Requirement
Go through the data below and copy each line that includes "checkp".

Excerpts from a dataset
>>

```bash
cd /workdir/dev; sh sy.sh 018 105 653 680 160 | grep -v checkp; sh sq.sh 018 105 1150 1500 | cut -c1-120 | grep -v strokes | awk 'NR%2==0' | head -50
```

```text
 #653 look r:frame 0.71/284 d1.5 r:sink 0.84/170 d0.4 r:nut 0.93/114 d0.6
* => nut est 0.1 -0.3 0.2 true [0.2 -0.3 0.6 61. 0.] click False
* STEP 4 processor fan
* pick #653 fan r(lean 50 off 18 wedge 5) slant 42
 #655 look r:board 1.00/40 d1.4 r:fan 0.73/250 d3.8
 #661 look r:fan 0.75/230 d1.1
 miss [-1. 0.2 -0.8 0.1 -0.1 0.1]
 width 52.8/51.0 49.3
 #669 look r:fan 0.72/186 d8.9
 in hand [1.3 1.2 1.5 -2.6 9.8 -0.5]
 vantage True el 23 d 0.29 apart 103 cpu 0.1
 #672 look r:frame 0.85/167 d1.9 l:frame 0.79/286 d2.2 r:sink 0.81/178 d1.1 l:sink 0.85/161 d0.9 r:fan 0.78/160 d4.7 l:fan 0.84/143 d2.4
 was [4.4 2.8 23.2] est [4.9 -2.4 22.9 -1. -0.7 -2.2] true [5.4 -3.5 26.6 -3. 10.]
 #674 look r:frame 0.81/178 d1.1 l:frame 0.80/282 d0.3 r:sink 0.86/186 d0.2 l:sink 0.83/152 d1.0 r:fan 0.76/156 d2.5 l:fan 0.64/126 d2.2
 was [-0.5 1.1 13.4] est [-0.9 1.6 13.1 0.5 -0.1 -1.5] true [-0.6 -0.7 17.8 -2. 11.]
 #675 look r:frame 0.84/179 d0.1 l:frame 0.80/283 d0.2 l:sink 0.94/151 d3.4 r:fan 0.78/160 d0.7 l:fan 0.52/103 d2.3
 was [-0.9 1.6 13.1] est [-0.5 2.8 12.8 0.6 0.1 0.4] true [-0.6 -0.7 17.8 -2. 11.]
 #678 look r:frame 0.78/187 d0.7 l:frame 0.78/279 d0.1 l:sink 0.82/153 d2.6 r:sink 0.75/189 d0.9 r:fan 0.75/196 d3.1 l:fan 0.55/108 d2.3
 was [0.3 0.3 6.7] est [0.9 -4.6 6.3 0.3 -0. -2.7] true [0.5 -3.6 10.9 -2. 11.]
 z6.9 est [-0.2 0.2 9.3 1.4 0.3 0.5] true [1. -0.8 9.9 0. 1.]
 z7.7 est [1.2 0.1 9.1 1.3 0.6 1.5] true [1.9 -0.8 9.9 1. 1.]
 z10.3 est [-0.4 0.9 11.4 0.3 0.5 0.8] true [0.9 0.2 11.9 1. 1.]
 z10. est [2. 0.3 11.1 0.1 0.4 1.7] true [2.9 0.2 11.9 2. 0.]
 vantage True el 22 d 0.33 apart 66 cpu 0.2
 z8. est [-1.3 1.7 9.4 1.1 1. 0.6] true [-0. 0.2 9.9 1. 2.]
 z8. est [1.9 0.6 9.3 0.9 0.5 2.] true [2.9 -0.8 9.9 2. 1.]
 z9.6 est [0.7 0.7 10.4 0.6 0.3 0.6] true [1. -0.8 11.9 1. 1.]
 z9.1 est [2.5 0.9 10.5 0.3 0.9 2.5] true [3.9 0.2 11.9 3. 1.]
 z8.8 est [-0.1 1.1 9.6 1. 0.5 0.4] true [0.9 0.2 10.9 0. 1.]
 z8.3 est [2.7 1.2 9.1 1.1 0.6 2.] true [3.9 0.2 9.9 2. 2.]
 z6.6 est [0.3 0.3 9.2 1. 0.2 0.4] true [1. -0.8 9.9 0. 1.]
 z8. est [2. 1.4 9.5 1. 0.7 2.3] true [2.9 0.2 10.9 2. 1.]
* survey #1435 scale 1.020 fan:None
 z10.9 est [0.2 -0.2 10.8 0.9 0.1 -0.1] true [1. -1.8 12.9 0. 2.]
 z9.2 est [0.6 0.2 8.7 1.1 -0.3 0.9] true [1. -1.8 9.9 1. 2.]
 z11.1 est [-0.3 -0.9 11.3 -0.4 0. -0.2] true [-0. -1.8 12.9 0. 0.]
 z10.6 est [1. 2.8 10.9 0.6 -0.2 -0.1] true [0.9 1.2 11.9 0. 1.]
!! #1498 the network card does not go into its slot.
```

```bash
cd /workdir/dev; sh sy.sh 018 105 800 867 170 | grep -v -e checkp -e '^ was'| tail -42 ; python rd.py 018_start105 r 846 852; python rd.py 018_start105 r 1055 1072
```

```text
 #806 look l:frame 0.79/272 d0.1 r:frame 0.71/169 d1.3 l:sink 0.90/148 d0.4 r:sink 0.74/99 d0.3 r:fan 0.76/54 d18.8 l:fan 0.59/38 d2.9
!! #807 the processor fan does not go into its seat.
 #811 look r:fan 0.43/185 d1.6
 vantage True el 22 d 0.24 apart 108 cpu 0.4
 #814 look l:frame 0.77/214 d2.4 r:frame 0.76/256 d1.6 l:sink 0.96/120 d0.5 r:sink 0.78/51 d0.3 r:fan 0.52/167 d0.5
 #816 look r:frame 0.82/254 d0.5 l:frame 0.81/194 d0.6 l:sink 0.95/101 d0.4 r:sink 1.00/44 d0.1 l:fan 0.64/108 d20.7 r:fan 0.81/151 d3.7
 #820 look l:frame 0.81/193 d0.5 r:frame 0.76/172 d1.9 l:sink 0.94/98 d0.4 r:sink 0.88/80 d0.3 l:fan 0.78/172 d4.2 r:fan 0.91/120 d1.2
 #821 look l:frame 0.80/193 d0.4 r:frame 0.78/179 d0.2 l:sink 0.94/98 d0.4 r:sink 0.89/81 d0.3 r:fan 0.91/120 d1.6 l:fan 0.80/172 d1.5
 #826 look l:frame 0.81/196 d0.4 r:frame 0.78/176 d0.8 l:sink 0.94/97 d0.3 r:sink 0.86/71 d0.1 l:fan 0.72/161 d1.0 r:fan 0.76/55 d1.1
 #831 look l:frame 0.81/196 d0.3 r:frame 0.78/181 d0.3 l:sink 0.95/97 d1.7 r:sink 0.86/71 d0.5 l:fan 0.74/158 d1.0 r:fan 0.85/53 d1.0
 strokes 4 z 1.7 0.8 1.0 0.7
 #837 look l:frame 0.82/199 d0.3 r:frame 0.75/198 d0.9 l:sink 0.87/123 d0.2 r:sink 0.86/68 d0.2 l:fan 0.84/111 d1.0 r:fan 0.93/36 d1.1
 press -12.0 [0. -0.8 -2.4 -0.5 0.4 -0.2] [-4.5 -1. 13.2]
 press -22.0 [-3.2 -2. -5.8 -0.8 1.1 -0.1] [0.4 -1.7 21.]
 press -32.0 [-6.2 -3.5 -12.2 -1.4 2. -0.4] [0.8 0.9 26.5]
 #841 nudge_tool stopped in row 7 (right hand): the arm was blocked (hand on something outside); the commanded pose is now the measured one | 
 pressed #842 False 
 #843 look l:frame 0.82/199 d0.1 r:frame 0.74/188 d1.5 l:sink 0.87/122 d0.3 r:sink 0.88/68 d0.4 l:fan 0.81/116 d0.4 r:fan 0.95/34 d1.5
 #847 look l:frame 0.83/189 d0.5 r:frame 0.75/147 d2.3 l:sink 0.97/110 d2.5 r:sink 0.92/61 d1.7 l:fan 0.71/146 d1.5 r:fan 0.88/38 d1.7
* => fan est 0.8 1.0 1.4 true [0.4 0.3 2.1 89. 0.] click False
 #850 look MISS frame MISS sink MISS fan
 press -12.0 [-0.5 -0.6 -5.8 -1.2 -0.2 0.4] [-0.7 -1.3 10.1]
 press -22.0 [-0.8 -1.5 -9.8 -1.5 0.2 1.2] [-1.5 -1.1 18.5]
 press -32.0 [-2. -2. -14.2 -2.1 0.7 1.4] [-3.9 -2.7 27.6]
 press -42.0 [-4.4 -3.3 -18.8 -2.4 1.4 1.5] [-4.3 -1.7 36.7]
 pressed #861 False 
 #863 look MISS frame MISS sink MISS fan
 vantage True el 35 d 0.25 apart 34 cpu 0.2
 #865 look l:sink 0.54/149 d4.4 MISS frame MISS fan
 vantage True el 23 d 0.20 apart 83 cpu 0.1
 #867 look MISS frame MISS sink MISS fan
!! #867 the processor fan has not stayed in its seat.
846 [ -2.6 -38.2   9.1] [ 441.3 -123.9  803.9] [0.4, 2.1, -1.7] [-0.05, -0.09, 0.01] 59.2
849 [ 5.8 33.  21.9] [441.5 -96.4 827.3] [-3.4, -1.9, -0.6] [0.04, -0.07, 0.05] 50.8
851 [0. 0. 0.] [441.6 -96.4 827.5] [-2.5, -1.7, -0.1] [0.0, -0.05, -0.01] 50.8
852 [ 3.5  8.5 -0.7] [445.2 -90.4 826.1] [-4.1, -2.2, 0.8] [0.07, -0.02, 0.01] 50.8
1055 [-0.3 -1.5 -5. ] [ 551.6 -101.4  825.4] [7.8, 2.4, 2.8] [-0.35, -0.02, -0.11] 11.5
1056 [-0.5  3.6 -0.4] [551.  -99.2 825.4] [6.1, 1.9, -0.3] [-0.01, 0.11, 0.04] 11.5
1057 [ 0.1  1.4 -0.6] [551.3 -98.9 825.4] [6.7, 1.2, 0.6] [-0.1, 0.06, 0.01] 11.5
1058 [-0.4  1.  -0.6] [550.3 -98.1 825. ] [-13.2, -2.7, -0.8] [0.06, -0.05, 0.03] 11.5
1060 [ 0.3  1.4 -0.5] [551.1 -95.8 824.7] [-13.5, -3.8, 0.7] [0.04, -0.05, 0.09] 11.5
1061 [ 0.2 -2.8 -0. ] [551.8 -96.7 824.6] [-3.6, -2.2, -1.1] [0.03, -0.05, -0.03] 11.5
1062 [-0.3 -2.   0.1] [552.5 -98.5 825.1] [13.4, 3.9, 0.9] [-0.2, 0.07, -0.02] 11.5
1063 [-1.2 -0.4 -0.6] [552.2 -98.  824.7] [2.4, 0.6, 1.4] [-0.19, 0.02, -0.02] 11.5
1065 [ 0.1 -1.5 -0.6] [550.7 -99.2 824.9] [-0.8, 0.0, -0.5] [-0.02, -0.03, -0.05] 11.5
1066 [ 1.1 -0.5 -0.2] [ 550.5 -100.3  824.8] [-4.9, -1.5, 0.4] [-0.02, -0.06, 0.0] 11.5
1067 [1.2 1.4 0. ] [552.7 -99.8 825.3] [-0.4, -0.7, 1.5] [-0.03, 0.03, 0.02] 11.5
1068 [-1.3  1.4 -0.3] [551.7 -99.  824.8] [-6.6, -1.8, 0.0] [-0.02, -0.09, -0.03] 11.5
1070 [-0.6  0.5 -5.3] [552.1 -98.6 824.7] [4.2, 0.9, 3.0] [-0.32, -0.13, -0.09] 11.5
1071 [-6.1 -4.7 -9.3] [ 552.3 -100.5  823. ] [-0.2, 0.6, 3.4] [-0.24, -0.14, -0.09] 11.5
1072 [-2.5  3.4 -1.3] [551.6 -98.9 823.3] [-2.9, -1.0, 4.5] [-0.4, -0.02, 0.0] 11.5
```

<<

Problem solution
cd /workdir/dev; sh sy.sh 018 105 653 680 160 | grep -v checkp; sh sq.sh 018 105 1150 1500 | cut -c1-120 | grep -v strokes | awk 'NR%2==0' | head -50
cd /workdir/dev; sh sy.sh 018 105 800 867 170 | grep -v -e checkp -e '^ was'| tail -42 ; python rd.py 018_start105 r 846 852; python rd.py 018_start105 r 1055 1072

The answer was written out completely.